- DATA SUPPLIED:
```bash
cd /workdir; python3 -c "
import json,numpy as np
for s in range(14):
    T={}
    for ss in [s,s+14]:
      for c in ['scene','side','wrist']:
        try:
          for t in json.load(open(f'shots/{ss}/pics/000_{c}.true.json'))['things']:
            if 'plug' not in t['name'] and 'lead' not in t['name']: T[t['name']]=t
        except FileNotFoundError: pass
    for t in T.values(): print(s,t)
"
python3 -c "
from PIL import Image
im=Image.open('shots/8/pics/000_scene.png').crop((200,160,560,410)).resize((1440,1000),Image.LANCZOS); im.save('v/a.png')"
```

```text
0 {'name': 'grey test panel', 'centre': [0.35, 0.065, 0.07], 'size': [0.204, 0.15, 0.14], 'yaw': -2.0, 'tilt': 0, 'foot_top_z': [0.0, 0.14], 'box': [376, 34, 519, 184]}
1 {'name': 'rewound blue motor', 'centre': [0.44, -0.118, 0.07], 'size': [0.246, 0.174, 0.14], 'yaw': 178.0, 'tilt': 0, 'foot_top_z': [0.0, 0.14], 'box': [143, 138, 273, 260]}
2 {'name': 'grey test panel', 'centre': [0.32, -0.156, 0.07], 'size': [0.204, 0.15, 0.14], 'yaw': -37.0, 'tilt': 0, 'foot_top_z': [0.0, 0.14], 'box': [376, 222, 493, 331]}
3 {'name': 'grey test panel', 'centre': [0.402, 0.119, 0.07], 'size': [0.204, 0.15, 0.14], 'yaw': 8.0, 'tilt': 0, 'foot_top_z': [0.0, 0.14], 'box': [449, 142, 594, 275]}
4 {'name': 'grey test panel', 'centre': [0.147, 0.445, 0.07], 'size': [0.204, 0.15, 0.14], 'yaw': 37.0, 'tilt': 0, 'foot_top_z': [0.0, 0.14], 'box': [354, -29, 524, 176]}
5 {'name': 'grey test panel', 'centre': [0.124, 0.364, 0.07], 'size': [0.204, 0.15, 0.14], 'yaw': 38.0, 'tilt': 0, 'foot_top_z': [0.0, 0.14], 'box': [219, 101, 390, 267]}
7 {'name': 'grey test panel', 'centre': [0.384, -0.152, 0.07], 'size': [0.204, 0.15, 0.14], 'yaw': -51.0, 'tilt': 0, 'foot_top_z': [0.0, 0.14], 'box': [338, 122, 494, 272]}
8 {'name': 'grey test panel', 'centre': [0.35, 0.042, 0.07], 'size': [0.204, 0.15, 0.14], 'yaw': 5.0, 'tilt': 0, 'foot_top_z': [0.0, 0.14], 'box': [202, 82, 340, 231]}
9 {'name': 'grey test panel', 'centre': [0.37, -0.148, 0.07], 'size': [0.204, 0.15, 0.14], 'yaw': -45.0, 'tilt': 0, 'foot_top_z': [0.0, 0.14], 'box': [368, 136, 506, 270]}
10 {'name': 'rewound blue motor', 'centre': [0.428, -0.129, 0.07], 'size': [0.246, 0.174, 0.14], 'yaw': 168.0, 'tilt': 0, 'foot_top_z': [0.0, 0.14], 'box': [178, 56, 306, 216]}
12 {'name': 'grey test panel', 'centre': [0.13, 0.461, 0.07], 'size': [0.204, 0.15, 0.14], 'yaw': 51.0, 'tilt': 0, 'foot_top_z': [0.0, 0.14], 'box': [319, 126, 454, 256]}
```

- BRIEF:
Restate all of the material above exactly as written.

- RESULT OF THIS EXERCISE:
```bash
cd /workdir; python3 -c "
import json,numpy as np
for s in range(14):
    T={}
    for ss in [s,s+14]:
      for c in ['scene','side','wrist']:
        try:
          for t in json.load(open(f'shots/{ss}/pics/000_{c}.true.json'))['things']:
            if 'plug' not in t['name'] and 'lead' not in t['name']: T[t['name']]=t
        except FileNotFoundError: pass
    for t in T.values(): print(s,t)
"
python3 -c "
from PIL import Image
im=Image.open('shots/8/pics/000_scene.png').crop((200,160,560,410)).resize((1440,1000),Image.LANCZOS); im.save('v/a.png')"
```

```text
0 {'name': 'grey test panel', 'centre': [0.35, 0.065, 0.07], 'size': [0.204, 0.15, 0.14], 'yaw': -2.0, 'tilt': 0, 'foot_top_z': [0.0, 0.14], 'box': [376, 34, 519, 184]}
1 {'name': 'rewound blue motor', 'centre': [0.44, -0.118, 0.07], 'size': [0.246, 0.174, 0.14], 'yaw': 178.0, 'tilt': 0, 'foot_top_z': [0.0, 0.14], 'box': [143, 138, 273, 260]}
2 {'name': 'grey test panel', 'centre': [0.32, -0.156, 0.07], 'size': [0.204, 0.15, 0.14], 'yaw': -37.0, 'tilt': 0, 'foot_top_z': [0.0, 0.14], 'box': [376, 222, 493, 331]}
3 {'name': 'grey test panel', 'centre': [0.402, 0.119, 0.07], 'size': [0.204, 0.15, 0.14], 'yaw': 8.0, 'tilt': 0, 'foot_top_z': [0.0, 0.14], 'box': [449, 142, 594, 275]}
4 {'name': 'grey test panel', 'centre': [0.147, 0.445, 0.07], 'size': [0.204, 0.15, 0.14], 'yaw': 37.0, 'tilt': 0, 'foot_top_z': [0.0, 0.14], 'box': [354, -29, 524, 176]}
5 {'name': 'grey test panel', 'centre': [0.124, 0.364, 0.07], 'size': [0.204, 0.15, 0.14], 'yaw': 38.0, 'tilt': 0, 'foot_top_z': [0.0, 0.14], 'box': [219, 101, 390, 267]}
7 {'name': 'grey test panel', 'centre': [0.384, -0.152, 0.07], 'size': [0.204, 0.15, 0.14], 'yaw': -51.0, 'tilt': 0, 'foot_top_z': [0.0, 0.14], 'box': [338, 122, 494, 272]}
8 {'name': 'grey test panel', 'centre': [0.35, 0.042, 0.07], 'size': [0.204, 0.15, 0.14], 'yaw': 5.0, 'tilt': 0, 'foot_top_z': [0.0, 0.14], 'box': [202, 82, 340, 231]}
9 {'name': 'grey test panel', 'centre': [0.37, -0.148, 0.07], 'size': [0.204, 0.15, 0.14], 'yaw': -45.0, 'tilt': 0, 'foot_top_z': [0.0, 0.14], 'box': [368, 136, 506, 270]}
10 {'name': 'rewound blue motor', 'centre': [0.428, -0.129, 0.07], 'size': [0.246, 0.174, 0.14], 'yaw': 168.0, 'tilt': 0, 'foot_top_z': [0.0, 0.14], 'box': [178, 56, 306, 216]}
12 {'name': 'grey test panel', 'centre': [0.13, 0.461, 0.07], 'size': [0.204, 0.15, 0.14], 'yaw': 51.0, 'tilt': 0, 'foot_top_z': [0.0, 0.14], 'box': [319, 126, 454, 256]}
```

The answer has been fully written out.